I’ve never really used my blog to rant. I try and stay within the realms of intellectual, thoughtful, or at least pointlessly inane, but I fear today that this just won’t do, so I shall apologise now if by the end I have descended into a long string of foul and abusive language, coupled with petty name calling and threats of violence.
What a wonderful piece the lovely Nicola Boulton shared on Facebook this morning; an intelligent and humourous take on the proposed cull on urban foxes, published on the Independent website and written by Grace Dent. Insightful, fair, balanced…

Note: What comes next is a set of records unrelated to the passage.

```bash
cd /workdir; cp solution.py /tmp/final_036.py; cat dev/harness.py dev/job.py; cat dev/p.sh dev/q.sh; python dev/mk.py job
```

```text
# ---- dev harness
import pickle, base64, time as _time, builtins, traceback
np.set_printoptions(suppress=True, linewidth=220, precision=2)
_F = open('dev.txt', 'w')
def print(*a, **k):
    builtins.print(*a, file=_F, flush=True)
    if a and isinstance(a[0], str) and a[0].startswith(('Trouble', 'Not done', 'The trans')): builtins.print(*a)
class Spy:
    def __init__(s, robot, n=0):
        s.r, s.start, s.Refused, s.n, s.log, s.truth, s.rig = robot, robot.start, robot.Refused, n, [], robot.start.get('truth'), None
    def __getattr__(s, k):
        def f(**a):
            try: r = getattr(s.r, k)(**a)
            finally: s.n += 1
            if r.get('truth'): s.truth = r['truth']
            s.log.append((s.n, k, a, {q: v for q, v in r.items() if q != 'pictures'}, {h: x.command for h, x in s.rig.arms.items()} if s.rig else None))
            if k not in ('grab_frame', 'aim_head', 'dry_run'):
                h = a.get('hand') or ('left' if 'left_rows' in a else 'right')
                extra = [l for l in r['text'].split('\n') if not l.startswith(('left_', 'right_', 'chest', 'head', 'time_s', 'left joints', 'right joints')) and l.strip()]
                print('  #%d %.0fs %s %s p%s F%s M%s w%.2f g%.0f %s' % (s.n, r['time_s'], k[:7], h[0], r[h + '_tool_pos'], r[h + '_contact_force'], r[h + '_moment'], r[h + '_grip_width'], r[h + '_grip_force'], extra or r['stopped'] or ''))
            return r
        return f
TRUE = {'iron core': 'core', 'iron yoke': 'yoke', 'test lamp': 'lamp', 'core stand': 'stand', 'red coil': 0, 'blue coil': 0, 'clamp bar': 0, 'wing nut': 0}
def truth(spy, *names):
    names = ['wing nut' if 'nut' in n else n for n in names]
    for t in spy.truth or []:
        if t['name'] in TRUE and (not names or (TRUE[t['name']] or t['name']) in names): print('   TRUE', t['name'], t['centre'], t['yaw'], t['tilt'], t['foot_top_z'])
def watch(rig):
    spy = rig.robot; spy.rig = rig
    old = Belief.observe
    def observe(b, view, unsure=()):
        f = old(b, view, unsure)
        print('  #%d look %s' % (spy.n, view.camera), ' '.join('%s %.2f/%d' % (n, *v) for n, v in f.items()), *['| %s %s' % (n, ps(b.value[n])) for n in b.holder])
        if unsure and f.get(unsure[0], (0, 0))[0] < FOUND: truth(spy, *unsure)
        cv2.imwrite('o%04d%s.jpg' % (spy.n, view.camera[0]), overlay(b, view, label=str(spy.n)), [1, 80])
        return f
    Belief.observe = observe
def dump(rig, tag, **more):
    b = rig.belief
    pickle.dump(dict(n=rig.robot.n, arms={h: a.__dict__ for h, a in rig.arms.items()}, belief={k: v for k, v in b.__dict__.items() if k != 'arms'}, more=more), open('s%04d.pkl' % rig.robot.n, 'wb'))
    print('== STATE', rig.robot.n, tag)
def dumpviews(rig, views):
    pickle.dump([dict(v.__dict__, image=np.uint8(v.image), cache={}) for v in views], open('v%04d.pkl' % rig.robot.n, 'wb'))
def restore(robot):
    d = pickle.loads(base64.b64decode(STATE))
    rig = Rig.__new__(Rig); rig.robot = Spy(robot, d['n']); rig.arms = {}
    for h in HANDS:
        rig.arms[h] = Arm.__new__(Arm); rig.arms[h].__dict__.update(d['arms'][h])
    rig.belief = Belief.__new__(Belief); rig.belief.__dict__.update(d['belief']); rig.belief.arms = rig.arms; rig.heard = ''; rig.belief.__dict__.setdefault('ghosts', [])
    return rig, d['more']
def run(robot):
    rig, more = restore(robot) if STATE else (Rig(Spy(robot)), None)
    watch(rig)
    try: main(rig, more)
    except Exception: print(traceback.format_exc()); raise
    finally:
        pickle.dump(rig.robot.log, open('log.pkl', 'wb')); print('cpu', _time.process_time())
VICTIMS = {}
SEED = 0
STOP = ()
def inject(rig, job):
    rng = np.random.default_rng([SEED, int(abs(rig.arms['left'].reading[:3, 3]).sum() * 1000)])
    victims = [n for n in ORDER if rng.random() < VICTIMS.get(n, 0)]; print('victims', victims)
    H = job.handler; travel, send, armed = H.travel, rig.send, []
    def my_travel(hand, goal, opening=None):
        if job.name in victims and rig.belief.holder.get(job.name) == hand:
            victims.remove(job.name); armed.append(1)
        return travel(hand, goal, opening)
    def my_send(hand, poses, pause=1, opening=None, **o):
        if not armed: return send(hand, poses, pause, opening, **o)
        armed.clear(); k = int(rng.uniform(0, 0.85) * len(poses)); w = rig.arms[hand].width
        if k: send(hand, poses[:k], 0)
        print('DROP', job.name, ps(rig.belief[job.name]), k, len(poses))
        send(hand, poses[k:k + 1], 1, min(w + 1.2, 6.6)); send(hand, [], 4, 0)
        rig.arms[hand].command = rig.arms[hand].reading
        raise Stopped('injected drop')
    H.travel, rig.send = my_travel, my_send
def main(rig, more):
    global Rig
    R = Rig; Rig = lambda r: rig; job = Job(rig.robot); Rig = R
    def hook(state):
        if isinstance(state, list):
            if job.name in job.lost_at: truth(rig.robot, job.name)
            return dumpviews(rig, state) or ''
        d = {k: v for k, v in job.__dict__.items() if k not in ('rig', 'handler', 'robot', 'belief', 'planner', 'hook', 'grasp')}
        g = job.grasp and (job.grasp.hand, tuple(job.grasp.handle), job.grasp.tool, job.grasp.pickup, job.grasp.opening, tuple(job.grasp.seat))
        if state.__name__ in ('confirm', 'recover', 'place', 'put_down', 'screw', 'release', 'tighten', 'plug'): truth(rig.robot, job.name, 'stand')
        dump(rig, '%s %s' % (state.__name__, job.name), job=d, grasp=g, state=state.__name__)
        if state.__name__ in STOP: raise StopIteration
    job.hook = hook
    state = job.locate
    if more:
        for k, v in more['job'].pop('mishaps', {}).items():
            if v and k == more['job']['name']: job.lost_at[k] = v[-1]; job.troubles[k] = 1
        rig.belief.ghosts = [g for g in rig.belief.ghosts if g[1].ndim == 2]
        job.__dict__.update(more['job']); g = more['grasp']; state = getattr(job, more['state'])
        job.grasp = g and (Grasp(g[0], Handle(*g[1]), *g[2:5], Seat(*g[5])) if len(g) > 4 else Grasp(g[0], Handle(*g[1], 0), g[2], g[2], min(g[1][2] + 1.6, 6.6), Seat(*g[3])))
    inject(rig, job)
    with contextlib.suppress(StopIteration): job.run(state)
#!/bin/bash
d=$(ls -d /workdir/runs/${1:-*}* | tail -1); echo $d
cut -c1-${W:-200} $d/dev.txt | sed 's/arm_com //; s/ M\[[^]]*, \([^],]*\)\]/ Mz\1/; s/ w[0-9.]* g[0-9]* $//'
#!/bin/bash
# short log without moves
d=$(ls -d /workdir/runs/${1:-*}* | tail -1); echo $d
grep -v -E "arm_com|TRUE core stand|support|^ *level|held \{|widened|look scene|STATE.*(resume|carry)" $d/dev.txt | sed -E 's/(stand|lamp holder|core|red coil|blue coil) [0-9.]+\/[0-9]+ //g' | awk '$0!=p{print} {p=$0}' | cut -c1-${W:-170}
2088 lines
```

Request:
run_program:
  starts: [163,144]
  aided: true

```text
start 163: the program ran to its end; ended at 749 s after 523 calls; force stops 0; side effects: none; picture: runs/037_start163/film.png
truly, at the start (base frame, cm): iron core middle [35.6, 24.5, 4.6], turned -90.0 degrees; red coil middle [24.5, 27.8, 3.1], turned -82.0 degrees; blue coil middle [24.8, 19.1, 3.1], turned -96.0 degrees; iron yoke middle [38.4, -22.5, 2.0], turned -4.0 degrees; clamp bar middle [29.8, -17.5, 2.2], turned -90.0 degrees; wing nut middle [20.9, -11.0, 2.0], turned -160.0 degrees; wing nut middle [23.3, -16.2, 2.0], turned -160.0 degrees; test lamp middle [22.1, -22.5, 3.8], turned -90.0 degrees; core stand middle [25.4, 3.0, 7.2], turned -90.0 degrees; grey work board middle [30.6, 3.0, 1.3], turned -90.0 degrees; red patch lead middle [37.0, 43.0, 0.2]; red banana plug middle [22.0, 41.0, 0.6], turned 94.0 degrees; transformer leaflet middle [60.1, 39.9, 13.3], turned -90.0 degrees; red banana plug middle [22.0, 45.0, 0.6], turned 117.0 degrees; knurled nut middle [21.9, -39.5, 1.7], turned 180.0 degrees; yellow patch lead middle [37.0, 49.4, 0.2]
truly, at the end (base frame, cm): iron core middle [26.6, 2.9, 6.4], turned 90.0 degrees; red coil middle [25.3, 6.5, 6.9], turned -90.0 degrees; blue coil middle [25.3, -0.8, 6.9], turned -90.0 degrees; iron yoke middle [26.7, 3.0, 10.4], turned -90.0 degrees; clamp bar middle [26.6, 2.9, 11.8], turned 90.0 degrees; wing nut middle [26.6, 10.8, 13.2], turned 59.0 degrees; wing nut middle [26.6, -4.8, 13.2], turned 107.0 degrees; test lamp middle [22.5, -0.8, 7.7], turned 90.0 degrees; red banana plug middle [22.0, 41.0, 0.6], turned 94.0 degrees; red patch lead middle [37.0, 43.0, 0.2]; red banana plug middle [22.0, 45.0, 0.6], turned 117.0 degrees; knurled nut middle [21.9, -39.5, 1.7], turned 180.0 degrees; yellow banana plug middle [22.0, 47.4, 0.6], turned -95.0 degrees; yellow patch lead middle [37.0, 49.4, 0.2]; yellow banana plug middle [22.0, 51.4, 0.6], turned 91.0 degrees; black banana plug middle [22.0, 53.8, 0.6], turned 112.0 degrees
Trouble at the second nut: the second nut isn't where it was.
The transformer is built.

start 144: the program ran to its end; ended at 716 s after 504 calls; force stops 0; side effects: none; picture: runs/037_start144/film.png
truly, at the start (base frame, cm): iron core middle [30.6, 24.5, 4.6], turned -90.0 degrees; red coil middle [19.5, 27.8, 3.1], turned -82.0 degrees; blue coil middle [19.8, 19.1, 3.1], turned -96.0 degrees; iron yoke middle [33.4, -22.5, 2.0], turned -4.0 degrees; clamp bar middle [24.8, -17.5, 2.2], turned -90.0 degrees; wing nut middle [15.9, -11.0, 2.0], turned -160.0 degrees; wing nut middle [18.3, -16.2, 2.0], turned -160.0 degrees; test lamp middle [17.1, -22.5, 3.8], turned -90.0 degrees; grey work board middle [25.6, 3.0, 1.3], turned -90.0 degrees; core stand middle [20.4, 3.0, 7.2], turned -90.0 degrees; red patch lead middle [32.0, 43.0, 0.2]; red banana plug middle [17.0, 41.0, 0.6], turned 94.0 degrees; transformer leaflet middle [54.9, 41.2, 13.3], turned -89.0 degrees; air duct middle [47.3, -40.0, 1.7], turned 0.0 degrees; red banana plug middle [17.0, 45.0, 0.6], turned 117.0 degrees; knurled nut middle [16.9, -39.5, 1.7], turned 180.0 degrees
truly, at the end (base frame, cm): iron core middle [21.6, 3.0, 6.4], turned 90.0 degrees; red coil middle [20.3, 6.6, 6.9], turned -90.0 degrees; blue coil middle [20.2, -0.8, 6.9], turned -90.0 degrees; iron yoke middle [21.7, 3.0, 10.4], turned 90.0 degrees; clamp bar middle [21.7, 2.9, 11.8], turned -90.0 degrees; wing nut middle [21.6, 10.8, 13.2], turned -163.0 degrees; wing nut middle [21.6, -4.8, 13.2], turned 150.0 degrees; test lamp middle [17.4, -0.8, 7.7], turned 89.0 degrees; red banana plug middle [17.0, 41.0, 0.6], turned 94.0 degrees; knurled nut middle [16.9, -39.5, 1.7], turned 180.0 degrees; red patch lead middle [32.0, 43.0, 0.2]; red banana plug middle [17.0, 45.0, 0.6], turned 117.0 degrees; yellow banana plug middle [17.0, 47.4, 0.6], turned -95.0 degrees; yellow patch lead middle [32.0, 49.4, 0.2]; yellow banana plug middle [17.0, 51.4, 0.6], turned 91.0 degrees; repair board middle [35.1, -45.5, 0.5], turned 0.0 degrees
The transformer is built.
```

And then this lovely chap called John Cameron responded to Grace’s piece with the following:
“When New Labour, the Scottish Parliament, the RSPCA and the bien pensant managed to ban fox hunting it was clear the only foxes left would be dangerous, urban scavengers. Every country dweller knew that the farmers would shoot or poison these iconic vermin off their lands and into the towns but the urban elite refused to believe it. Country people had seen the carnage that occurs when a fox gets into a chicken coop and now the town dwellers are finding out what a hungry vixen will do with a new born child. There are some 50,000 disease ridden urban foxes in the UK – 10,000 in London alone – covered in ticks and fleas, riddled with mange and on the hunt for your cat or your baby. Nothing but a coordinated nationwide cull will do and then it is essential to keep town streets clean so cutting back on bin-men and road sweepers is NOT an option.”
Well this set my blood boiling. As a historian, I can’t help but compare this tirade of ill-conceived ignorance to the propaganda that came out of Germany in the 1930s and early 40s… ‘disease ridden’, ‘mange’, apparently greedy and vicious, dangerous, a threat to society, and of course our very own final solution, with ‘a coordinated nationwide cull’…
As an environmental historian, the issues highlighted by Mr Cameron are keen and revealing. He sets country vs city in a way that I cannot abide; the term ‘countryside’ is a culturally loaded and journalistic word. As the growth of cities expands, we can no longer refer to the ‘countryside’ as if it has defined boundaries and different laws, or that the people who live within them share a common cause or value system. I have grown up in what I would deem to be the ‘countryside’, yet I live 45 minutes from the centres of four major cities, Nottingham, Leicester, Derby and Birmingham, and can reach the centre of London in under two hours. Within fifteen minutes, I can leave the rolling fields and farmland behind me, and enter suburban Britain. I do not share the political or social beliefs of my fellow ‘countryman’ John Cameron, and neither do many of my friends or neighbours… does this make me a city-dweller? I think not.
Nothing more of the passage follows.